El silencio se impone sobre el grupo como una presencia más, como si el aire se hubiera vuelto de golpe más denso y llenara—o al menos ahora existiera la conciencia de ello—cada rincón, cada intersticio, cada pliegue entre la ropa y los sacos de dormir, entre éstos y el suelo. El silencio es total; se escucha hasta el más mínimo roce, el menor movimiento. Una pequeña tos, alguien que traga saliva, y después nada, unos segundos de total quietud, en los que parece que hasta las respiraciones se han detenido. Y entonces sí: entonces se oye el rumor del río en lo hondo de la quebrada, el chapoteo de las aguas calmas, tan misteriosas, en la oscuridad; y el susurro de las hojas de los árboles al entrechocar mecidas por la brisa. Y de pronto el ladrido de un perro, aislado y melancólico, lejano.
—¿Ya está? ¿Era eso? ¿Sabías que iba a ladrar el perro?
—¡No, hombre, no! Era para que oyerais el silencio.
—¡Caramba tío, eres un poeta!
—Sí que hay silencio sí, demasiado...
—La verdad: a mí me habría tranquilizado más oír el motor de un coche que el ladrido ése.
—Dicen que donde hay perros hay personas.
—También hay gente muy perra.
—A mí me habría gustado oír hasta un coche de ésos «chunda chunda»; uno de esos que llevan la música muy alta. Imagínate si estoy desesperada.
—¡Bueno, ¿tan asustados estáis?! ¿No os gusta la soledad?
—¡¿Pero qué soledad?! ¡Si somos nueve!
—Tú ya me entiendes.
—Ya. Tú quieres decir paz, tranquilidad, pero... la verdad, con un apagón general, los aparatos eléctricos que no funcionan, sin la posibilidad de comunicarse ni de desplazarse en coche... no sé yo si no es más bien la paz de los cementerios.
—Por cierto, Maribel: no vimos el coche fantasma.
—¿Qué coche fantasma?
—El que tú decías que había, aparte de los nuestros.
—Se marcharía después, mientras estábamos de fiesta.
—Mañana tenemos que probar con el coche de Hugo, como yo decía.
—¡Y dale! ¡Que no es el mío, que es el de Cova!
—Es el único de gasolina, ni siquiera va inyectado, tirándolo por la bajada tiene que ponerse en marcha...
—Con alguien dentro, a ser posible.
—Pero ¿los coches no tienen batería?
—La chispa de las bujías la produce directamente el generador, o algo así, ¿no es verdad, Rafa?... Rafa...
—Más o menos.
—¿Veis? Basta con que el motor gire unas vueltas; aunque no tenga nada de batería, tiene que ponerse en marcha.
—No sé por qué os preocupáis tanto. Mañana todo volverá a funcionar, ya lo veréis. Cuando estéis en la cola de la autopista, por la tarde, os acordaréis de mis palabras, y os lamentareis de que el apagón no fuera más en serio. Aquí nadie se va a salvar de ir a currar el lunes.

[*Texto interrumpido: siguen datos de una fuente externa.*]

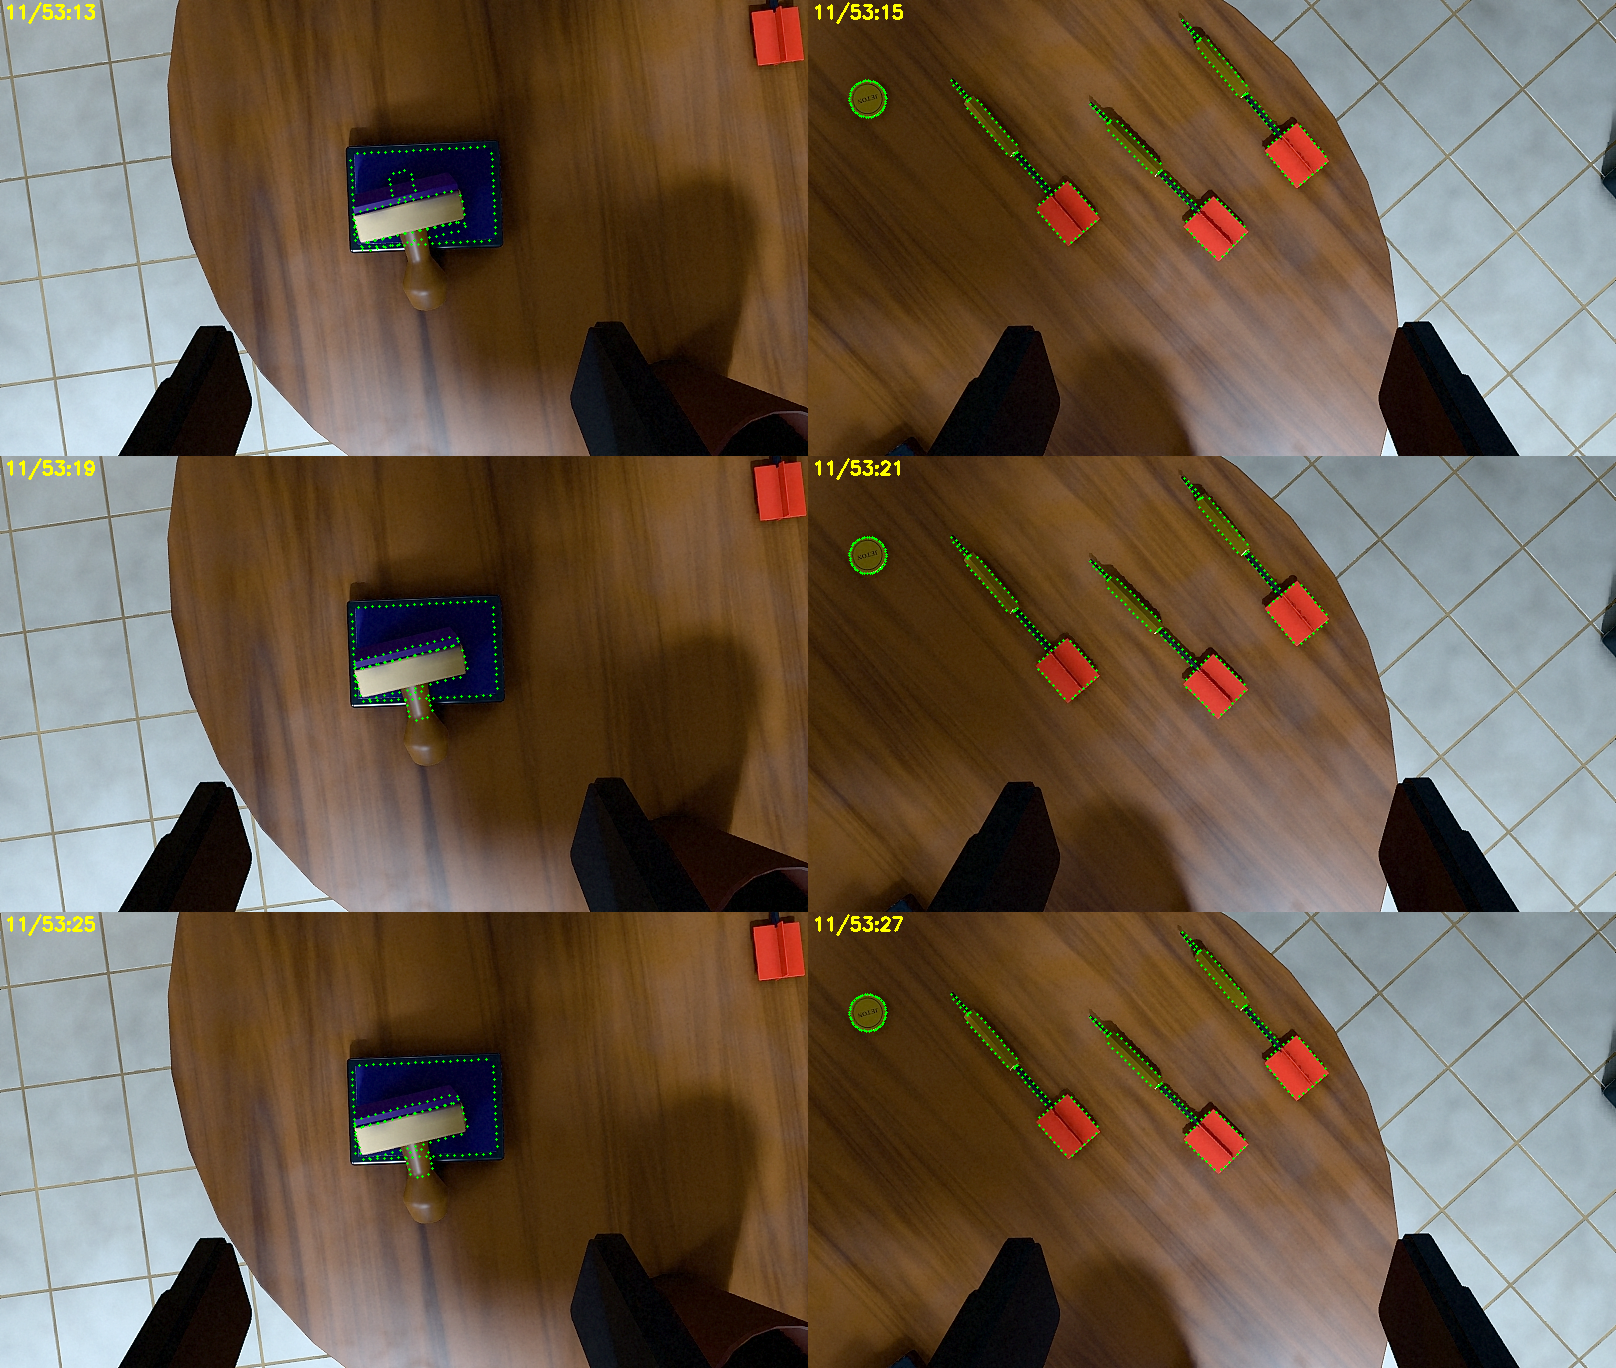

—¡ Ay, no me hables del lunes!
—Pues disfruta entonces del sábado...
—Ahora ya es domingo.
—Bueeeeno, domingo. Mira qué cielo; esto es mejor que el planetario.
—Es verdad... hacía siglos que no veía la vía Láctea. Desde que era niña, en la aldea. Ya no recordaba que fuera así, tan... tan blanca; es como un camino...
—El camino de Santiago.
—Se ha movido, el cielo; se ha movido un buen trozo desde que se fue la luz y salimos...
—Gira sobre sí mismo en torno a esa estrella que hay ahí, ¿ves? Ésa es la única que no se mueve.
—Será que no hay estrellas. ¿Cómo quieres que sepa... ?
—Es la Estrella Polar. Hay que mirar la recta de atrás del carro, y prolongarla...
—Por cierto, ¿alguien ha visto un avión?
—¿Qué quieres decir?
—Si habéis visto la luz de algún avión cruzando el cielo.
Siempre se ve alguno... y ya llevamos aquí un buen rato.
—Pues... la verdad, yo no me he fijado.
—Yo tampoco.
—A lo mejor no pasan por aquí... No sé si habrá alguna línea que...
—Eh, que esto no es como el metro. Los aviones pasan por todas partes.
—Hombre... tanto como por todas partes...
—A lo mejor ha pasado cuando no mirábamos, cuando estábamos hablando, antes de tumbarnos.
—¿Sabéis que los satélites, los satélites artificiales, también se pueden ver? Yo un día vi uno.
—¿A simple vista?
—Sí, es como una estrella, pero que se va moviendo, siempre a la misma velocidad, siempre en línea recta. Y en completo silencio.
—¡Eso! El ruido... tampoco se ha oído ningún ruido, ningún reactor.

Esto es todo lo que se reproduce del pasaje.